One comment jumped out at me and warranted a post of its own in response. Todd Benkert, a Southern Baptist pastor and adoptive dad who I respect a great deal, asked:
Shannon, given that self-harm is meant to help one COPE, how does the gospel apply to this need? How do you find that Christ would address each of these reasons?
As I answer, let me go ahead and define what I’m meaning in this post as the gospel: the good news that the God who created us in his image saw our helpless sinful state and sent his Son to live the perfect life we couldn’t, die as the ultimate sacrifice we could never offer, and defeat death once and for all by rising from the dead, offering an already but not yet promise: that those who believe may already have indwelling of the Spirit here on earth but that we persist in the reality that we’re not yet living in the perfection of heaven.
Phew. That’s some meaty theology in one sentence, huh?
Key Ministry exists because of that already but not yet friction. We already have the hope of Christ – hallelujah! – but our lives are marked with the not yet realities of life, including mental illness, disability, and childhood trauma. The church exists to be a community for those who know God and to shine the light of Christ into a dark world for all, including those who haven’t yet encountered our Jesus.
Cutting is a sign of already but not yet tensions. Some who injure themselves – be it by cutting or burning skin or punching surfaces or trying to break bones or some other means – don’t know Christ. Some, however, do. How do we respond in a gospel-driven way to both groups?

First, we must be humble. Just as we, in the church, wouldn’t try to treat asthma with repentance or set a broken bone with a Bible verse, we need to understand that professional help is almost always needed for those who persistently hurt themselves. For me, this includes both psychotherapy and psychiatric medications. When someone is engaging in self-harm, the behavior isn’t shameful or unspeakable. Self-injury occurs when the pain someone is feeling internally exceeds the resources available for healing. One such resource for healing is the professional help beyond what most churches are able to offer. This need for support outside of the church is one reason why those who attend worship services regularly may still go home and bring a blade across their skin.
Historically, the church has been slow to accept medical research about the physical and neurological foundations for mental illness, trying instead to treat challenges like these are purely spiritual. I’m seeing a change in this trend, thankfully. We still have work to do, though! We at Key Ministry are able to speak into that in a unique way, as Dr. Steve Grcevich – a clinical child psychiatrist – founded our organization and has served in a variety of roles ever since. In other words, as we train churches to respond to these needs, our approach will always involve a medical understanding of the problem.
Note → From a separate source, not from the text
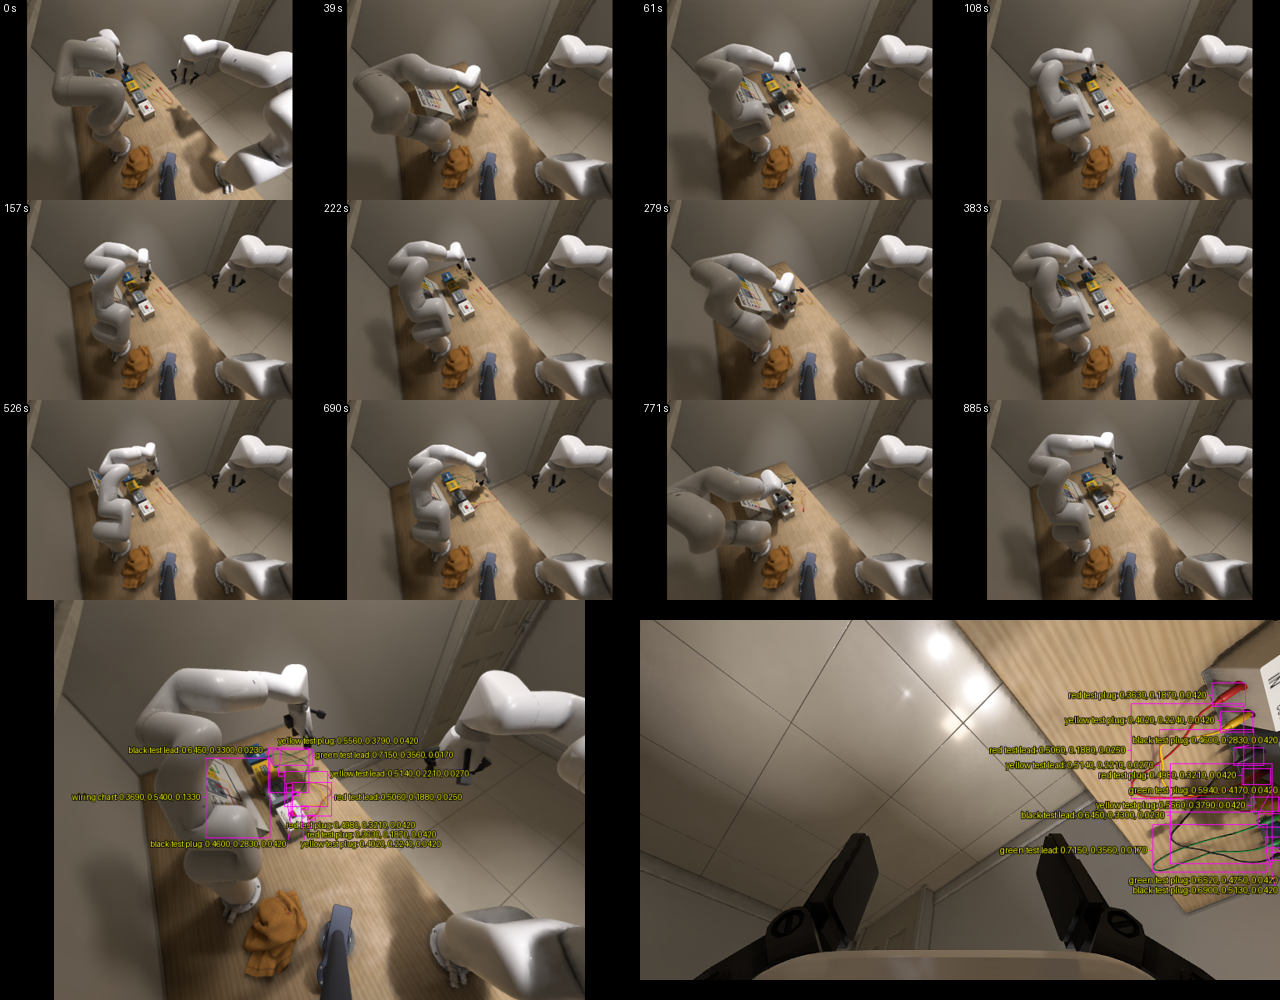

But we’re Christians and ministry leaders too. So we also understand we aren’t just bodies with physical needs but souls with spiritual ones. One supernatural need we all possess is community. So, second, we must build relationships. Some refer to this as a ministry of presence or an incarnational ministry. After all, God didn’t just wave a magic wand or look down from the clouds to meet our needs; he came incarnate, wrapped in flesh, engaging our humanity from his own. Before the disciples in John 3 asked, “Who sinned that this man might be blind, him or his parents?” the first verse in that chapter tells us Christ saw the man. Before we jump to judging a person’s current state or trying to So how can we, in the name of Christ, come alongside those who hurt themselves? respond to them, we must first see the person. This response includes affirming each individual as a fellow image bearer of God, just like we are. Christ’s response – “neither this man nor his parents sinned, but this occurred that the works of God might be displayed in him” – does that. Each of us exists that the works and glory of God might be displayed and reflected in us. When it comes to self-injury, I’ve seen many well-intentioned adults respond out of their discomfort and try to fix the problem before loving the person. This will never work!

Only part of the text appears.